The public sector can play a valuable role in adding expert advice to support discussions online as long as it respects the context of the discussion.  This is a culture shift for people who work in public services and for civil servants in particular.  The Taskforce makes recommendations to help this culture shift and make more transparent the public sector’s attempts to engage online, which we think public servants should do as a matter of course.

and

Now is the ideal time for the public sector to acquire new skills and practices required to follow through the innovative approaches the Taskforce recommends.  Early signs from the Obama administration in the USA suggest that digital innovators in the Administration are thinking along about re-use of data along the lines above.  When mainstreaming any innovation, systemic culture and behaviour change is required. The Taskforce makes a range of recommendations to enable and embed those changes.
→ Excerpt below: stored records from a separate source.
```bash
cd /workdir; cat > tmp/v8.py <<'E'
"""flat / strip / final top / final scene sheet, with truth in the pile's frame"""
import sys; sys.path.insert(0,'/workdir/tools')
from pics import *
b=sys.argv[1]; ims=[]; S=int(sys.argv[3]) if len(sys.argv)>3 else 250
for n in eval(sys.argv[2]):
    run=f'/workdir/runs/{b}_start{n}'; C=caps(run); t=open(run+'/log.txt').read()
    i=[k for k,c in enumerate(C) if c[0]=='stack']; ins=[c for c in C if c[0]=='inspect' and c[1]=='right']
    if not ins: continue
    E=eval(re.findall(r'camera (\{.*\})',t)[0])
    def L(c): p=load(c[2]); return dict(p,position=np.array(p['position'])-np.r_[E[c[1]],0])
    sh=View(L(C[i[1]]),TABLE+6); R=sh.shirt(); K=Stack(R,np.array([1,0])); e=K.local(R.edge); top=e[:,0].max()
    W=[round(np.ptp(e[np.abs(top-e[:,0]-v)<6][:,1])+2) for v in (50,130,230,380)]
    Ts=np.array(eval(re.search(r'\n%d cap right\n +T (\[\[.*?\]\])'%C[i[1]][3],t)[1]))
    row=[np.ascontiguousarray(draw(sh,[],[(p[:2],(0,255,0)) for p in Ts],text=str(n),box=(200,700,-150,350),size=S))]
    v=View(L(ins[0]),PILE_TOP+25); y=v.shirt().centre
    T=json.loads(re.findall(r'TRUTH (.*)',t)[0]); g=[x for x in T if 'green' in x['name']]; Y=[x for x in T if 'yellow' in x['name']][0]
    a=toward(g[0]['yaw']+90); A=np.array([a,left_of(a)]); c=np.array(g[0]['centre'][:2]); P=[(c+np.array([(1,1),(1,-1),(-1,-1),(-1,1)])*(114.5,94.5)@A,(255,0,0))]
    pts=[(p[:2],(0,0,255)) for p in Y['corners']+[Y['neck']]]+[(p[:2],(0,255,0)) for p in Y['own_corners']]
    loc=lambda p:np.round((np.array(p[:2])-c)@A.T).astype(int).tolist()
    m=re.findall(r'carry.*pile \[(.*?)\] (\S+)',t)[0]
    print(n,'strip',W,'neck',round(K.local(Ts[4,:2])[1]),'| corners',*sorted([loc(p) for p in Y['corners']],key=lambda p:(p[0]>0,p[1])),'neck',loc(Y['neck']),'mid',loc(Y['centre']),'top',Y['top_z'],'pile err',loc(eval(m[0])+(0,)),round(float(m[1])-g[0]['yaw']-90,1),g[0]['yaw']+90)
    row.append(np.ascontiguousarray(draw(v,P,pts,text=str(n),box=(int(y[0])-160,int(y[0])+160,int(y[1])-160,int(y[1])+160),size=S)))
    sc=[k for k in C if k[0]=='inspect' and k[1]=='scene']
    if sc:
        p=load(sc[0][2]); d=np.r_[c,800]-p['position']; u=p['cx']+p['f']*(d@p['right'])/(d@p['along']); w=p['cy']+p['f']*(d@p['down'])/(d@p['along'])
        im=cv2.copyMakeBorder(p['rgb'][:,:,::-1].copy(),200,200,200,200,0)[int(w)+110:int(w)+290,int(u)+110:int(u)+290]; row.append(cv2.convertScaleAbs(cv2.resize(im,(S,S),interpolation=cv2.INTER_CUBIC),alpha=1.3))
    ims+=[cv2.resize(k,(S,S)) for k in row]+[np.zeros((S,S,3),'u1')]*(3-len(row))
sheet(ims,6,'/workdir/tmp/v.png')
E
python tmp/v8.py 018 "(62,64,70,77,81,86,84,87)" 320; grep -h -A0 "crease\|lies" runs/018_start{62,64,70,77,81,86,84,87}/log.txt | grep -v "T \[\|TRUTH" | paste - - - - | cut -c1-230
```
Tom Watson and  Richard Allan should be proud of where they are at.  Secretly Brum can also be. Why? Because it includes a complimentary reference to the Big City Talk work done by volunteer bloggers here in Birmingham.

The wordpress site has been created by the DIUS Social Media team. Steph Gray’s folk have also made Who Blocks?This fab tool is a survey of which social media sites government can and cannot access. The detailed results can be found here whilst the

The key problem areas then seem to be:  Online video, more than a third are unable to view YouTube videos correctly.  Social networking, nearly half are unable to access Facebook. Webmail, two fifths have access to Gmail blocked, perhaps for justifiable security reasons

    Steph has also been working with Harry Metcalfe on a simple site which should make future online consultation easier. It turns a “horrid” pdf into xml and html – which makes it much easier to use these cumbersome documents for much more agile websites. These in turn make consultation much richer and conversational.

    Something we were shown at Saturday’s hugely enjoyable UKGov Barcamp is: innovate.direct.gov.uk/  Think of this as the opening to a playground for people who want to change the way the Directgov site works.  It’s inspired by the BBC Backstage model – to encourage exprimentation and improve the relationship between huge government web projects and smaller more nimble experimenters and rapid developers.

    Rewiredstate is already planning a hack day for government next month.

    Meanwhile Pez from Lichfield District Council has bunged together a useful page for aggregating material on local government api’s (tag localgovapi ) and I’m already in for helping to organise a localgovcamp here in Brum (probably).